4. An actuator as in claim 2 further including a contact plate adjacent the second end of said element and a self-protection means connected to said second end normally biasing said second end into mechanical and electrical contact with said contact plate, the self-protection means releasing contact between the second end and the contact plate and electrically interrupting the current when the element encounters a longitudinal jam or excessive load condition and overcomes the biasing to allow movement of the element without expanding the element.

5. An actuator as in claim 3 further including a contact plate adjacent the second end of said element and a self-protection means connected to said second end normally biasing said second end into mechanical and electrical contact with said contact plate, the self-protection means releasing contact between the second end and the contact plate and electrically interrupting the current when the element encounters a longitudinal jam or excessive load condition and overcomes the biasing to allow movement of the element without expanding the element.
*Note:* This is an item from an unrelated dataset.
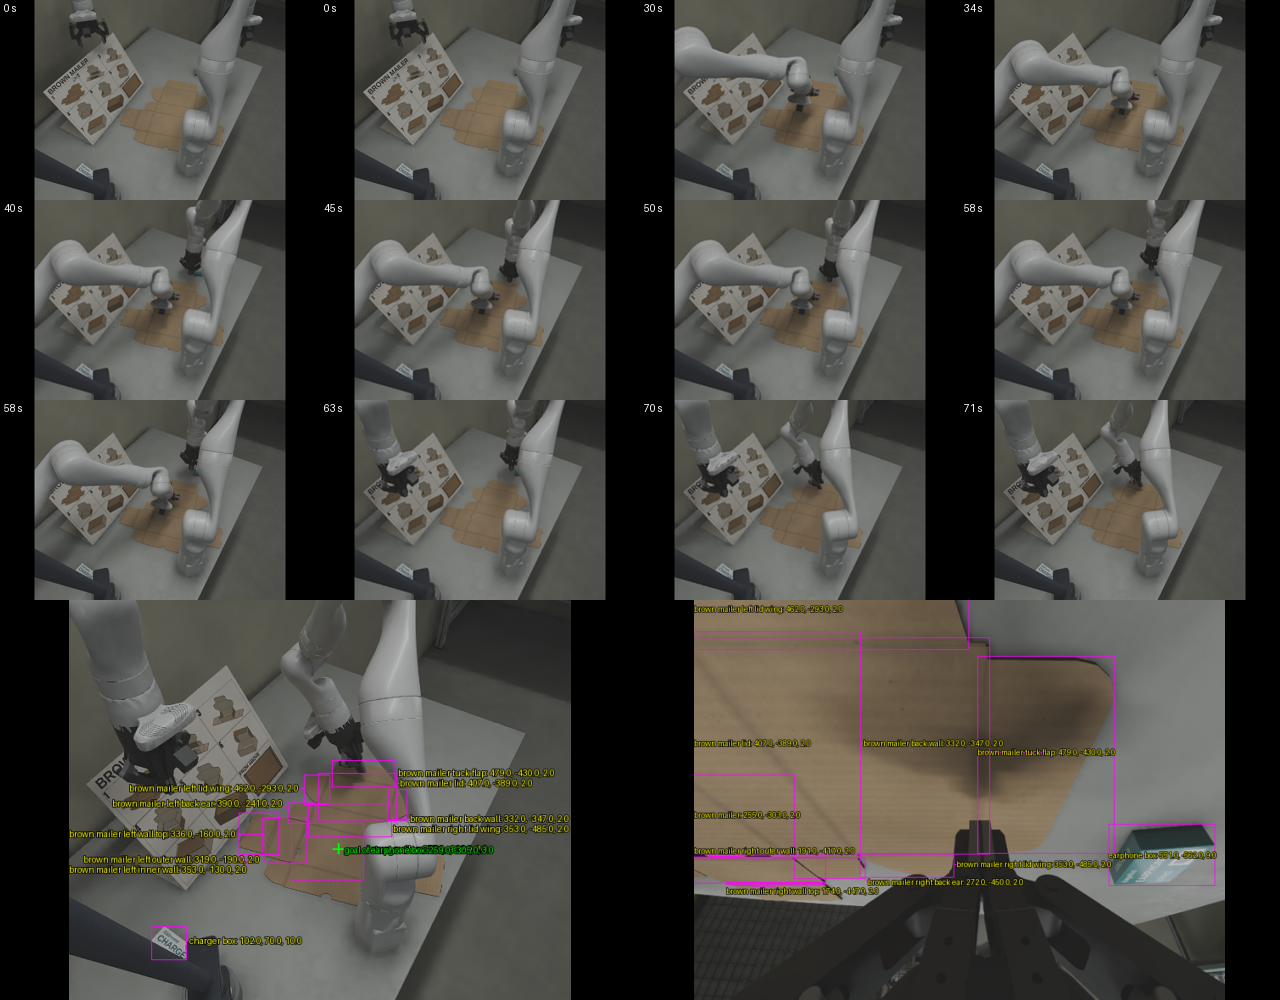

6. An actuator as in claim 2 further including cooling means in contact with the shape-memory element to shorten the time required for the element to go from its austenitic state to its martensitic state.

7. An actuator as in claim 3 further including cooling means in contact with the shape-memory element to shorten the time required for the element to go from its austenitic state to its martensitic state.

8. An actuator as in claim 4 further including cooling means in contact with the shape-memory element to shorten the time required for the element to go from its austenitic state to its martensitic state.

9. An actuator as in claim 5 further including cooling means in contact with the shape-memory element to shorten the time required for the element to go from its austenitic state to its martensitic state.

10. A self-regulated actuator comprising:

a shape-memory element capable of being longitudinally expanded when in its martensitic state and capable of being longitudinally recovered when in its austenitic state, said element capable of dimensional recovery when heated from said martensitic state to said austenitic state, said element having a first end and a second end along the longitudinal axis thereof;

a contact plate adjacent the second end of said element; and

a self-protection means connected only to said second end normally biasing said second end into contact with said contact plate, the self-protection means releasing contact between said second end and said contact plate when said element encounters an overload condition such as a longitudinal jam or excessive load and overcomes the biasing to allow movement of the element without expanding the element.

11. An actuator as in claim 10 wherein the shape-memory element is heated by passing electrical current between the first and second ends thereof and wherein the self-protecting means and the contact plate are normally electrically in series with said element, said self-protecting means electrically interrupting the current when said element encounters an overload condition.

12. An actuator as in claim 11 further including cooling means in contact with the shape-memory element to shorten the time required for the element to go from its austenitic state to its martensitic state.